You come across a boss, only to find that you need plastic explosives to get past him, thus making it necessary to backtrack everywhere just to find the stupid explosives. You want to get further in the Waterfront, but need a flashlight, so have to explore every door hoping to kick open the right container to get one. It is just so incredibly monotonous, unrewarding, hard and stupid. There is no skill, flair, or creativity involved in its design, merely the very basics of programming implemented to give something that can loosely be considered a “game.”

Oh, and it has two endings. If you do especially well in beating the game, you get a commendation medal from the mayor. A password can be used to immediately access the second or third level, but without any gained items. Even if you use the password CLYDE, which grants infinite lives, Dirty Harry still just feels like a pointless, futile exercise in hellish torture.


The interior shots looks appropriately gray and dreary, and some of the enemy characterizations do, indeed, appear to be hoods and gangsters and drug dealers and enormous muscular bad guys. The levels are actually somewhat decently detailed and defined. However, the snakes look ridiculous, Harry does not look intimidating, some of the animations are awkward (try jumping), and there are flickering issues. The title screen looks sweet. Seriously, the best way to enjoy this game is to turn it on, enjoy the title screen, and turn it off.


The sound effects are surprisingly subdued, being largely explosions and gunshots and all. They sound more like innocent clicks and modest pops. The music is okay, but the soundtrack tends to rely too much on buzzy staccato notes, barely attempting to really portray any sense of appropriate atmosphere. Fortunately, the audio department can, at least, claim to not be too distracting.

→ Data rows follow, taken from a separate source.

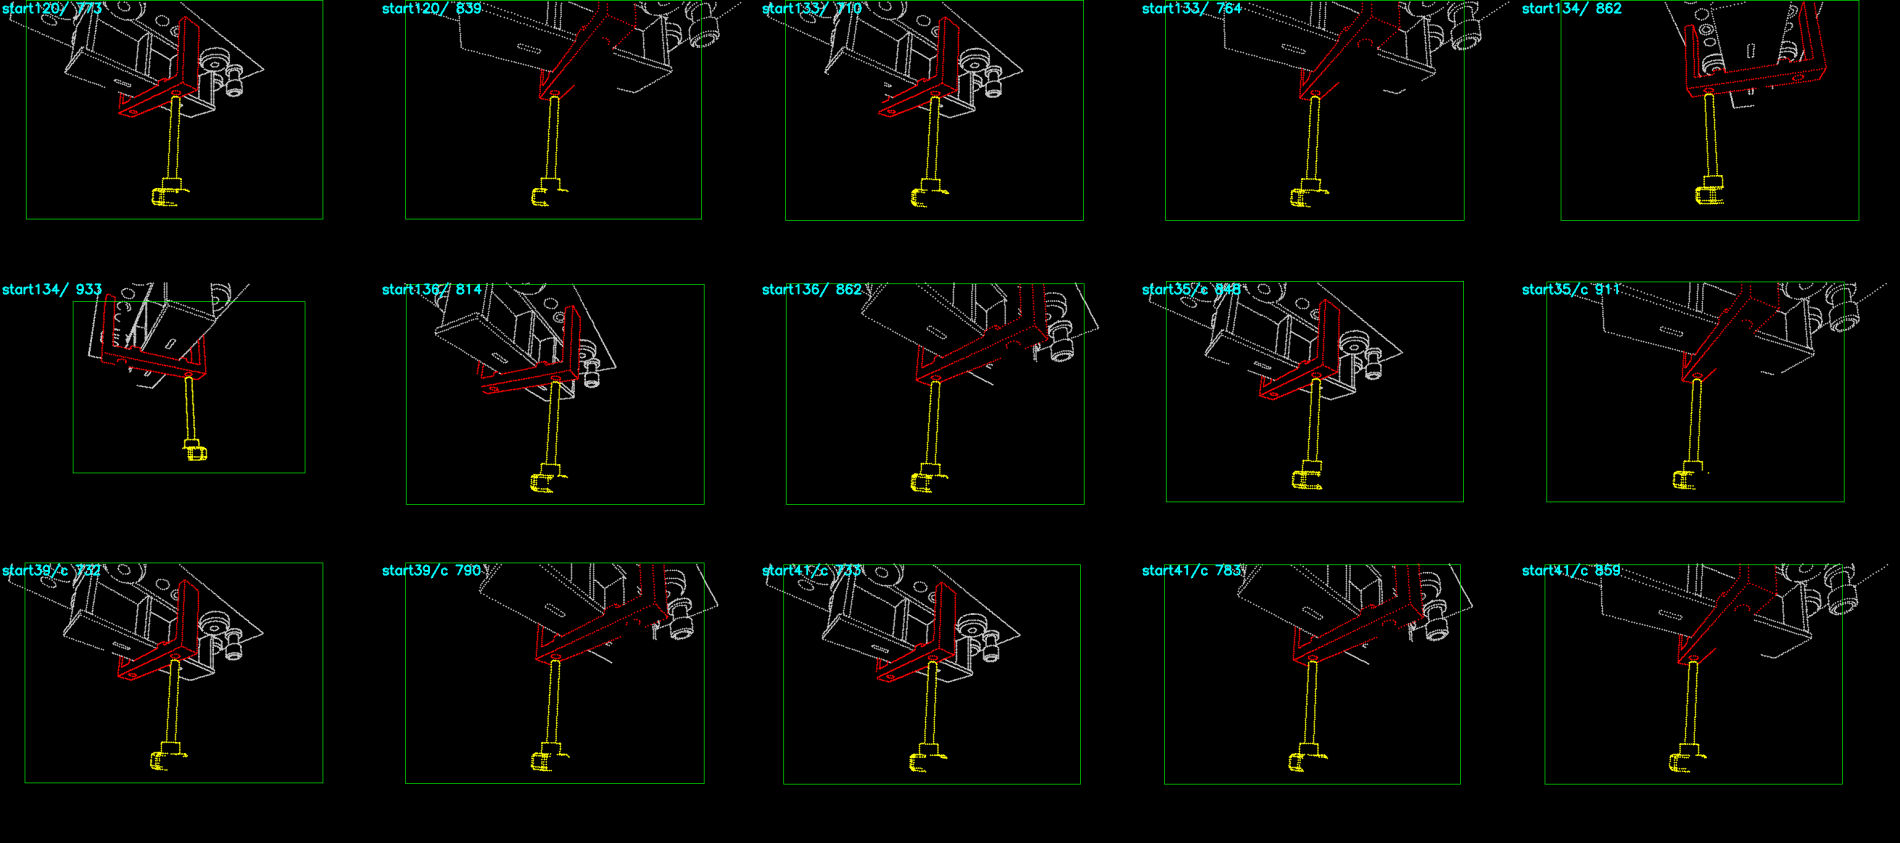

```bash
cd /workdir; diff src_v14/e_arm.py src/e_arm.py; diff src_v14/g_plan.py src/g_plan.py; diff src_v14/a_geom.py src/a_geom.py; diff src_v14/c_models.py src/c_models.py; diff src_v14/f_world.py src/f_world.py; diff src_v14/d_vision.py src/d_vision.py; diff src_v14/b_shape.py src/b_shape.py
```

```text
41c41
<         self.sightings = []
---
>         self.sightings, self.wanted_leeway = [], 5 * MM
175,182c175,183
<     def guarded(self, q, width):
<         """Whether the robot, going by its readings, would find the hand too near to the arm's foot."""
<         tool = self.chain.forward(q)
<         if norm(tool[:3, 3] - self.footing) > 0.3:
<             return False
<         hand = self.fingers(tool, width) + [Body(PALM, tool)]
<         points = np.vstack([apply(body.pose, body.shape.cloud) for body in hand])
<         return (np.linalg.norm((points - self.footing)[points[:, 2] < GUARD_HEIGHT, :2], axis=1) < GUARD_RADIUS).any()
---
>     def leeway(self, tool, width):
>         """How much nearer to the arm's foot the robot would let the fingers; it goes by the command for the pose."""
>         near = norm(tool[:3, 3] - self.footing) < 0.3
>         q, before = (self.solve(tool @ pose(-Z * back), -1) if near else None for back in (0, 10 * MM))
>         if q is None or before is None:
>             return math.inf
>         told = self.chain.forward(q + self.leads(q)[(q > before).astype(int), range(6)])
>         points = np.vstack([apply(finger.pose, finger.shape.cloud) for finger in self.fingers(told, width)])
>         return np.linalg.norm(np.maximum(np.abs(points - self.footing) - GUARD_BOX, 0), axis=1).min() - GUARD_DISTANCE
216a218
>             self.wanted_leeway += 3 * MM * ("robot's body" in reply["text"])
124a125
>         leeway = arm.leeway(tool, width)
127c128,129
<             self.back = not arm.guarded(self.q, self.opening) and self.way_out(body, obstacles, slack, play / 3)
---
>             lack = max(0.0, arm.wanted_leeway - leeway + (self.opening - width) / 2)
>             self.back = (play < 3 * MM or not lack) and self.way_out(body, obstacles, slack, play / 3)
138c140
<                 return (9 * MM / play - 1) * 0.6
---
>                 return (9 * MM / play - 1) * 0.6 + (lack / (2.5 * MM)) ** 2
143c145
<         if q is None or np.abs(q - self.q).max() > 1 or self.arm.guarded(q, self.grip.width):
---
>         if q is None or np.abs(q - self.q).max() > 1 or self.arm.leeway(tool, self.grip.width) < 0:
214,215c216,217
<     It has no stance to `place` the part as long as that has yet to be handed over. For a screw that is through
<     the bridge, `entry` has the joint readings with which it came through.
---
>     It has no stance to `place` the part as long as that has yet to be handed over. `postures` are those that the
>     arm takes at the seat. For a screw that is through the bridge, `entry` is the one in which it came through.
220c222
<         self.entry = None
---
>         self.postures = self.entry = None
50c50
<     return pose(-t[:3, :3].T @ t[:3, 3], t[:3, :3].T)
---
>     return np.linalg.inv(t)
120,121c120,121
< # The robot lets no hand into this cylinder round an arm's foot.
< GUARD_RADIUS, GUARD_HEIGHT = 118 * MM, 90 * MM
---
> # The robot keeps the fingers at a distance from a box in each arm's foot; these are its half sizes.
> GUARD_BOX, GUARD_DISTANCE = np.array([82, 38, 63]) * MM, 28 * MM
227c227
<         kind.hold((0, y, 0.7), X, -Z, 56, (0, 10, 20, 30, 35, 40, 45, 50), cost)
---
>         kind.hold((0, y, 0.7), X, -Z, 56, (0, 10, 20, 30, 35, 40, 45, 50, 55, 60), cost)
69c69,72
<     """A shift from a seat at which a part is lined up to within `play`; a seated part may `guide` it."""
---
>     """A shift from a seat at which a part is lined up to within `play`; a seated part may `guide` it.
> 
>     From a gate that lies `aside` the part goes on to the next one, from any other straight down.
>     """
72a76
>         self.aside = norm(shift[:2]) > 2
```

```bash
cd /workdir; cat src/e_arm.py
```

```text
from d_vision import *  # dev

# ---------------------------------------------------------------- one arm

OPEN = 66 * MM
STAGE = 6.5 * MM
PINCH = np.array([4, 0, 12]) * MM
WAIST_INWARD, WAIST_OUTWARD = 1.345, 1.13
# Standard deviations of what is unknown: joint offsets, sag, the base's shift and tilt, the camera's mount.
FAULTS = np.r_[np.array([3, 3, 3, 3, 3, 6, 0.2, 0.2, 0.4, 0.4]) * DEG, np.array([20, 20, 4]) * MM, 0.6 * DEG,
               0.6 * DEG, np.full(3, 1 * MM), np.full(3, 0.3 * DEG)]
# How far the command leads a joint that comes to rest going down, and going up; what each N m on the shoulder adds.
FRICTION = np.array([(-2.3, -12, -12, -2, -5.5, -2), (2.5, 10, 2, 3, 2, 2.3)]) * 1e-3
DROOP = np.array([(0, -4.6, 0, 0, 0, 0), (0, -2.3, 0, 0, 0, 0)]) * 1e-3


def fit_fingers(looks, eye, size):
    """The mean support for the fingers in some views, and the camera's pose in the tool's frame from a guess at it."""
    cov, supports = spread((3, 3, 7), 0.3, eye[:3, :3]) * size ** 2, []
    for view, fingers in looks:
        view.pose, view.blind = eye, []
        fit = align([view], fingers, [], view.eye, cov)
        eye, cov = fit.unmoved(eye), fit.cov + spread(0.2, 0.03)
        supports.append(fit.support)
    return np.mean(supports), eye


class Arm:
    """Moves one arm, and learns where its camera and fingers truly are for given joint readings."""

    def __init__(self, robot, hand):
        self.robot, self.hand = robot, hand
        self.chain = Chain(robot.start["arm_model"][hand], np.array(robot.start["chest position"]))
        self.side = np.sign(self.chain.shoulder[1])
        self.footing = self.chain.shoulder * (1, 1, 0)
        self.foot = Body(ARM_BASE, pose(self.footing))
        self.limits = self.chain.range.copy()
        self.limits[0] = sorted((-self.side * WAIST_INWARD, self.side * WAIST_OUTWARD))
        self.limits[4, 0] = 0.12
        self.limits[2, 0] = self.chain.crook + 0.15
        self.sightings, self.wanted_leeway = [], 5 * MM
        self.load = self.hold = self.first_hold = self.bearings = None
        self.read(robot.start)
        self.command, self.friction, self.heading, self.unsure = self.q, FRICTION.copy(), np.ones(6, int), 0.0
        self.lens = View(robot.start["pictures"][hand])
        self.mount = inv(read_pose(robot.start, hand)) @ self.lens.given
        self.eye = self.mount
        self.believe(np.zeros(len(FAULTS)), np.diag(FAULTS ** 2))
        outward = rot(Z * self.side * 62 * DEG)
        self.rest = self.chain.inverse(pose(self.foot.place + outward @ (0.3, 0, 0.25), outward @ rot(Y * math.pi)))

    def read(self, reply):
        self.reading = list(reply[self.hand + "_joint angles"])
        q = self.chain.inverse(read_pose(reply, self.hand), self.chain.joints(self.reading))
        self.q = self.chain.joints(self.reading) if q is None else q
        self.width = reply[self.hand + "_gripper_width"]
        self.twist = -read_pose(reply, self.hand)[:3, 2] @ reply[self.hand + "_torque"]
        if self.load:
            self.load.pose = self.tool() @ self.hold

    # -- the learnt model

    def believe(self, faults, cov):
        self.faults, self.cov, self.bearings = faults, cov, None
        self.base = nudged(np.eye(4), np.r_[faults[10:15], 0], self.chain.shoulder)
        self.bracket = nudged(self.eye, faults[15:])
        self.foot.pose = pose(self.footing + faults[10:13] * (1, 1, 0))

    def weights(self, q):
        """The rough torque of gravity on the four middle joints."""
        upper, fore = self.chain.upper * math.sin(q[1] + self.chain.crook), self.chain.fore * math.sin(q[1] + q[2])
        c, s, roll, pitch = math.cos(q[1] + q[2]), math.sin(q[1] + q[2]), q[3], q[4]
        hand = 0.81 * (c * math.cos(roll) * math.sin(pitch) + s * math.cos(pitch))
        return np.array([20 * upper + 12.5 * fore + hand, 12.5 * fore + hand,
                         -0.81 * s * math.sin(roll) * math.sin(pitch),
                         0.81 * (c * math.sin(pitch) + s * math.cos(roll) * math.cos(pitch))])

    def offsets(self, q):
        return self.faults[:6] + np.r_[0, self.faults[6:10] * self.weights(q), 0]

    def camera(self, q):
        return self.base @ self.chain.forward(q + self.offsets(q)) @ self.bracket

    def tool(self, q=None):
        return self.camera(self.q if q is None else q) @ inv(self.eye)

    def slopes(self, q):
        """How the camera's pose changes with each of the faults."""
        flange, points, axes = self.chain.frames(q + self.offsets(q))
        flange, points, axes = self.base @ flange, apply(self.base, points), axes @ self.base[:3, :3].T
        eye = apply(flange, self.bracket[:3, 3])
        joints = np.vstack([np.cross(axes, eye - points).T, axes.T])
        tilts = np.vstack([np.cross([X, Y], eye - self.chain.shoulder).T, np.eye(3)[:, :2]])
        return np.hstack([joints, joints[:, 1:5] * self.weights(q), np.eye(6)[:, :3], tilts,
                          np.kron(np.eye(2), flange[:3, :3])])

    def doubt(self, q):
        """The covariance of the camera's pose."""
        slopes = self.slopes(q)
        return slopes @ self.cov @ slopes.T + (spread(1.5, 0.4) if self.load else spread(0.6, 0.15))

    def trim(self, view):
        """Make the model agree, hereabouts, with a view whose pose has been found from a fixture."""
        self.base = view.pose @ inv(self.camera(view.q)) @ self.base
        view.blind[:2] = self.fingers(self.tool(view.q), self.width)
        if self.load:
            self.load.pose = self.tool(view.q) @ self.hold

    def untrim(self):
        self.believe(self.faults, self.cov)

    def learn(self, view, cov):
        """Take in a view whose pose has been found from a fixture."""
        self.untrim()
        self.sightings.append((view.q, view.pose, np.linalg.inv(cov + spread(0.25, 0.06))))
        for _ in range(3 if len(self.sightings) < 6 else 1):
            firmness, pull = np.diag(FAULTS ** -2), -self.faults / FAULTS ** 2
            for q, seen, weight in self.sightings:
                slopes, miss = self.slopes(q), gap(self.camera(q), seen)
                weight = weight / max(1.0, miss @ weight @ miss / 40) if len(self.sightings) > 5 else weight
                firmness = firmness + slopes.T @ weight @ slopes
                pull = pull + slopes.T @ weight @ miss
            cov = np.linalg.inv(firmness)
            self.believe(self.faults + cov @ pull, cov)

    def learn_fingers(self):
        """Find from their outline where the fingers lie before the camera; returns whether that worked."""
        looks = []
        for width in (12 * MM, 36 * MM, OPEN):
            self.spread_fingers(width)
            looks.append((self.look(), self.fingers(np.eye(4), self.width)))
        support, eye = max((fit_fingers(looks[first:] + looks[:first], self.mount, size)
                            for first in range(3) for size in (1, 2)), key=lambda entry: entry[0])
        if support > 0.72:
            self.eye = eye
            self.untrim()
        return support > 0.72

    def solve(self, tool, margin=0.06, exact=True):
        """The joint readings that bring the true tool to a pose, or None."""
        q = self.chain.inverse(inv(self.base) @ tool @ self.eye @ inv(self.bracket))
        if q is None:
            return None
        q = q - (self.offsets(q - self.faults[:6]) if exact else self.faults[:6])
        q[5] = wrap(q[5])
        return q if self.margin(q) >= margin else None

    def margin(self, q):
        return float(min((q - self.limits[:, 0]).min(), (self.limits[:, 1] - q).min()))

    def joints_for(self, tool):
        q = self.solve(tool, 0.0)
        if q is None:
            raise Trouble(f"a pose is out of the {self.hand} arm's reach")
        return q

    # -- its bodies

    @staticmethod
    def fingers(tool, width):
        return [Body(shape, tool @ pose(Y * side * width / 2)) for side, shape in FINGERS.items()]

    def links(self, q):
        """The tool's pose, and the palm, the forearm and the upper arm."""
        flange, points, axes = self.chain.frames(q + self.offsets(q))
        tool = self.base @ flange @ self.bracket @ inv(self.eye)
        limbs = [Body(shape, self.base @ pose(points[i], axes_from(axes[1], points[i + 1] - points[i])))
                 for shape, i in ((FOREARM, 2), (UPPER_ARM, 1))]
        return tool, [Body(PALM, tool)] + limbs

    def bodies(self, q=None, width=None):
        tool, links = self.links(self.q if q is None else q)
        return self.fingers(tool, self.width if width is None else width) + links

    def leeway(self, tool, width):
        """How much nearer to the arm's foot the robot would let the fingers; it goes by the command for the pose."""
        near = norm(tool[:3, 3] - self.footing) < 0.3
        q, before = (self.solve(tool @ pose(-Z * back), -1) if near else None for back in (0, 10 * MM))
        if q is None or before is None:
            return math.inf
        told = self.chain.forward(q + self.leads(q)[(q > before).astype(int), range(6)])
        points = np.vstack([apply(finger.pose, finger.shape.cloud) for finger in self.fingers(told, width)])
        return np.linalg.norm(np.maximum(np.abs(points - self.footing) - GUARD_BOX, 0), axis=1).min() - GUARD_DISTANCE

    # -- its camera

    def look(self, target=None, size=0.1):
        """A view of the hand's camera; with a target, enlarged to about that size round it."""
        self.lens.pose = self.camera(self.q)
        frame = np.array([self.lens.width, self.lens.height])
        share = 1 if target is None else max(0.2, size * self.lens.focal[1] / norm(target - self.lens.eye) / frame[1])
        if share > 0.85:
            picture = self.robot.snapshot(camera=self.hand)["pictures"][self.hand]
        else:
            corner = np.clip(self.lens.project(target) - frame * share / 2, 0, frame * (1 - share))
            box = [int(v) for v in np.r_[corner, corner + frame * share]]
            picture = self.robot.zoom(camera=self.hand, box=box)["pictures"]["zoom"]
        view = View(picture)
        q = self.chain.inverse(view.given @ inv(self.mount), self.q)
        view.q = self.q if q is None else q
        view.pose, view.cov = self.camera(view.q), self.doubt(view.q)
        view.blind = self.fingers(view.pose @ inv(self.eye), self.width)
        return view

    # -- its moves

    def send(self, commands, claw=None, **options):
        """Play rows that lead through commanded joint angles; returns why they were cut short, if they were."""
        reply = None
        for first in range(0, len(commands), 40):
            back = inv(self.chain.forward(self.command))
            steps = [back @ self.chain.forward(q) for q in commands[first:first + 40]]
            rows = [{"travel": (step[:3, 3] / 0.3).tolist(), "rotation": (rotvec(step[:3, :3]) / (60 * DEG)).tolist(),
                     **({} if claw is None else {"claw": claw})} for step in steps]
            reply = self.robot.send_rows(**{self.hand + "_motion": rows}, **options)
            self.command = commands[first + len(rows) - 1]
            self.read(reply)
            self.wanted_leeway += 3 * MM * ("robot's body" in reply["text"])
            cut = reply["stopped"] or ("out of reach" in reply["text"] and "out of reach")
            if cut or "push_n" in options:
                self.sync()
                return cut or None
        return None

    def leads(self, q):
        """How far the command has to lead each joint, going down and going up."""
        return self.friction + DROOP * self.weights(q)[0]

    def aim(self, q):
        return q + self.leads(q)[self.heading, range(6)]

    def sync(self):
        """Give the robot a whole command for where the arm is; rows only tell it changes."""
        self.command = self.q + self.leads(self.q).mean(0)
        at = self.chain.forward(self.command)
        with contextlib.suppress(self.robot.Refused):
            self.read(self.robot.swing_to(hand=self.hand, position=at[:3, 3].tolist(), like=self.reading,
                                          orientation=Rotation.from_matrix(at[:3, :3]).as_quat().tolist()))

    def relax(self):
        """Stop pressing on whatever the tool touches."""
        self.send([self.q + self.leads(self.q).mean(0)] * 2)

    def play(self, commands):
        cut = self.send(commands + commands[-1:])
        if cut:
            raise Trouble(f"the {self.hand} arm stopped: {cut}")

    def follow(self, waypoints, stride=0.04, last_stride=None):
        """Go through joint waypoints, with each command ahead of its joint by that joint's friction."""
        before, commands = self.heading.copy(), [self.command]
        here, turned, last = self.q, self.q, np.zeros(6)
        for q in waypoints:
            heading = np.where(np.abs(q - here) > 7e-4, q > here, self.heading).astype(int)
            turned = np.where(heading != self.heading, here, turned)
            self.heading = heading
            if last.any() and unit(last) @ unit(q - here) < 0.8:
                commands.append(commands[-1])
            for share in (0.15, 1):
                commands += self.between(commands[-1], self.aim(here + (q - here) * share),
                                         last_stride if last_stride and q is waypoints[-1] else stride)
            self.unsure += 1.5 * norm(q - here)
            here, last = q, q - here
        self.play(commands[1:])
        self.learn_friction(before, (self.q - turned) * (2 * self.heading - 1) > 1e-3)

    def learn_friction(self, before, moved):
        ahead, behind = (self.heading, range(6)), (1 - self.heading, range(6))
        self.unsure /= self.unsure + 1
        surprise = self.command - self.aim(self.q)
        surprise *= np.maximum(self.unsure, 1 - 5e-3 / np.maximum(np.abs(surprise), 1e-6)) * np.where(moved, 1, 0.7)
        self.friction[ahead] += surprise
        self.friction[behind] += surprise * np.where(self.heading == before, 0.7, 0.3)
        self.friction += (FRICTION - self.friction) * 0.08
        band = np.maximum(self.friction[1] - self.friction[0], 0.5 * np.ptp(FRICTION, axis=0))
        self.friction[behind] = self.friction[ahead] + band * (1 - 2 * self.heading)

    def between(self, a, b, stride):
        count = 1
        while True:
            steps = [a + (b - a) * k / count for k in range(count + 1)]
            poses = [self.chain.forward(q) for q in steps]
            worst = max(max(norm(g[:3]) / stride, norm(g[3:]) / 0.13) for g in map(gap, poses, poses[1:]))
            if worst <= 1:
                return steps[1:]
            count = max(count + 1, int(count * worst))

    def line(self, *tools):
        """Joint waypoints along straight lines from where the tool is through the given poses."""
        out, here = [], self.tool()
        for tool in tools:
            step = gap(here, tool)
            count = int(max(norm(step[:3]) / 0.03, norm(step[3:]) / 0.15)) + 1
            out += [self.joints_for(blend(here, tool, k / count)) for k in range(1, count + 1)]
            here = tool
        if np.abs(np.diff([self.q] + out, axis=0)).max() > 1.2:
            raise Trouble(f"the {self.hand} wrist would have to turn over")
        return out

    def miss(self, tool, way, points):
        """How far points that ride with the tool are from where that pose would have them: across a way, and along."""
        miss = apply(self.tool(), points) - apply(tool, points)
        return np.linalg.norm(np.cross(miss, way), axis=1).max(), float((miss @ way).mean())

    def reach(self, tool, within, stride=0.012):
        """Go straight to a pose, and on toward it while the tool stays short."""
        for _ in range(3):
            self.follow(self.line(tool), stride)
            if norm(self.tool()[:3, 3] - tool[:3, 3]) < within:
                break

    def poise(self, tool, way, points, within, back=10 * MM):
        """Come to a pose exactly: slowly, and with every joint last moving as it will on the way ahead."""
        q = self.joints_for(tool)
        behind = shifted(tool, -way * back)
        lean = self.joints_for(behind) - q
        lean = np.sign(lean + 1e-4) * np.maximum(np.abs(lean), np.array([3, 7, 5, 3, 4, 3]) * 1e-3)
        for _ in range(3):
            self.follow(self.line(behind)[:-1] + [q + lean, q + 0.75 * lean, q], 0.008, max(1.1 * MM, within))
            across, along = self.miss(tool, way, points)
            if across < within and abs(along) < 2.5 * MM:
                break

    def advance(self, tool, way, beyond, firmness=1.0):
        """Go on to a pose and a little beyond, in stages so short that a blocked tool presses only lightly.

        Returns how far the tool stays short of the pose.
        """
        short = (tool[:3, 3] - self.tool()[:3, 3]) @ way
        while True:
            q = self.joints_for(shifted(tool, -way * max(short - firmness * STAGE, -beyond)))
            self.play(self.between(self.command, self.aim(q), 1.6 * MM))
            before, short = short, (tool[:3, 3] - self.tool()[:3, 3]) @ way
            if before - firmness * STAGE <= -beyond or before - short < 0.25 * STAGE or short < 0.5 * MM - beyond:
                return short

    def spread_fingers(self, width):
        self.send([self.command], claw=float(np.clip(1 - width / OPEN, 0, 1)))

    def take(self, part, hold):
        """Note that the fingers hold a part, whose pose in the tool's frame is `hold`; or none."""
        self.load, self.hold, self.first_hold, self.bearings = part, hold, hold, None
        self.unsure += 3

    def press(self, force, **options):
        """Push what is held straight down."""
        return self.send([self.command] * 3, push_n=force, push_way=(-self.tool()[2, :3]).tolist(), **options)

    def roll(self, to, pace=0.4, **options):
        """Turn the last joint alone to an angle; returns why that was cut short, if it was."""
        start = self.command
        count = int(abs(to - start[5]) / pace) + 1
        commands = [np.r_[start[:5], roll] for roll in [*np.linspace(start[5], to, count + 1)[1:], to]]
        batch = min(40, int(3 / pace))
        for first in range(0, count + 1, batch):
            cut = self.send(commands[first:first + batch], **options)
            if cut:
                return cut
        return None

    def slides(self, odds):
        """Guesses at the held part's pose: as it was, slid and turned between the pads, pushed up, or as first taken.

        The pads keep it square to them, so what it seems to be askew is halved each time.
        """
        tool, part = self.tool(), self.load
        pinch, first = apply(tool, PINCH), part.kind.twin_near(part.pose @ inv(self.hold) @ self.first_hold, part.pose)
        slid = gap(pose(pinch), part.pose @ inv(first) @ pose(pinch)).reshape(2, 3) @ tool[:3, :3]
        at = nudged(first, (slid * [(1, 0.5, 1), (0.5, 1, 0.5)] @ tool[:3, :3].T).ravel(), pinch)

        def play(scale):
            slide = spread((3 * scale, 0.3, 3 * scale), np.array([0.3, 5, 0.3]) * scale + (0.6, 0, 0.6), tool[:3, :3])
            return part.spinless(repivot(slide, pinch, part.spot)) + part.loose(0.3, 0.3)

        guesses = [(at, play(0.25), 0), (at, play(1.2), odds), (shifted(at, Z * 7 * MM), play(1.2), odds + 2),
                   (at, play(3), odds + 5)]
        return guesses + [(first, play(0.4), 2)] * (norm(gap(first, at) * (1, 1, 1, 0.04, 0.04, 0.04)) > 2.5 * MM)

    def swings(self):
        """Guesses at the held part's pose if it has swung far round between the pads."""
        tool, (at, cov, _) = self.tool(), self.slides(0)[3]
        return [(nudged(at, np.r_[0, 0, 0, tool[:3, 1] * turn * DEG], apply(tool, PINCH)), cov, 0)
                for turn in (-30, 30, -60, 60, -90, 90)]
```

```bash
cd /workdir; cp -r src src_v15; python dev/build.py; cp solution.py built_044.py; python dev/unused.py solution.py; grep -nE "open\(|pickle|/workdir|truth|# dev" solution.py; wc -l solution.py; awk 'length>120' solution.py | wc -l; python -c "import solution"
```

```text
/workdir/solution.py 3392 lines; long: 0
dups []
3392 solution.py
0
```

Even before starting the game, there are some bad omens to indicate that it is going to be very bad. For example, the first three pages of the instruction booklet are many paragraphs of texts, merely trying to tell the storyline. Additionally, the game starts you off between two thugs who soon begin beating you up, while an elevated third chump throws projectiles at you.

But perhaps the most damning sign was the fact that Mindscape, already a questionable publisher, chose such a strange license to make a game from. Sure, taking an action movie and producing a cheap, quick video game was a popular tactic back in the day, and Dirty Harry was reasonably popular; however, it was made in 1971, not exactly the most current or “hot” of time periods to cover. Then again, NES games were also made concerning the Three Stooges and Mickey Mouse, so perhaps this is not the greatest grounds for criticism.

Which is where the gameplay comes in. This game sucks. There are constant little reminders that this is a bad game, into which minimal effort was given for quality control. One more sample: At one point, I was exploring a room, when a thug jumped out from behind a dresser. It sounds menacing, but appears comical, considering how much bigger he is than the dresser. This alone would have been forgivable, but once I cleared the room of all enemies and items, I left – only to suddenly be shot at by a sniper, leaning out the door of the room I had just emptied. That was ridiculous, yet only the tip of the proverbial iceberg, as far as considering the flaws of this game goes, in its deserving run for one stars out of five.

The true tragedy is that the concept, of a side-scrolling street-exploring run-‘n’-gun platformer with both exterior and interior elements to explore with various weapons, had true potential. Done well, this could have been the Grand Theft Auto of its day, or at least a grittier, more urban version of something like Contra or a Double Dragon II with guns. Alas, it is not. Go ahead, Dirty Harry cartridge, make my day, by burning in a fire.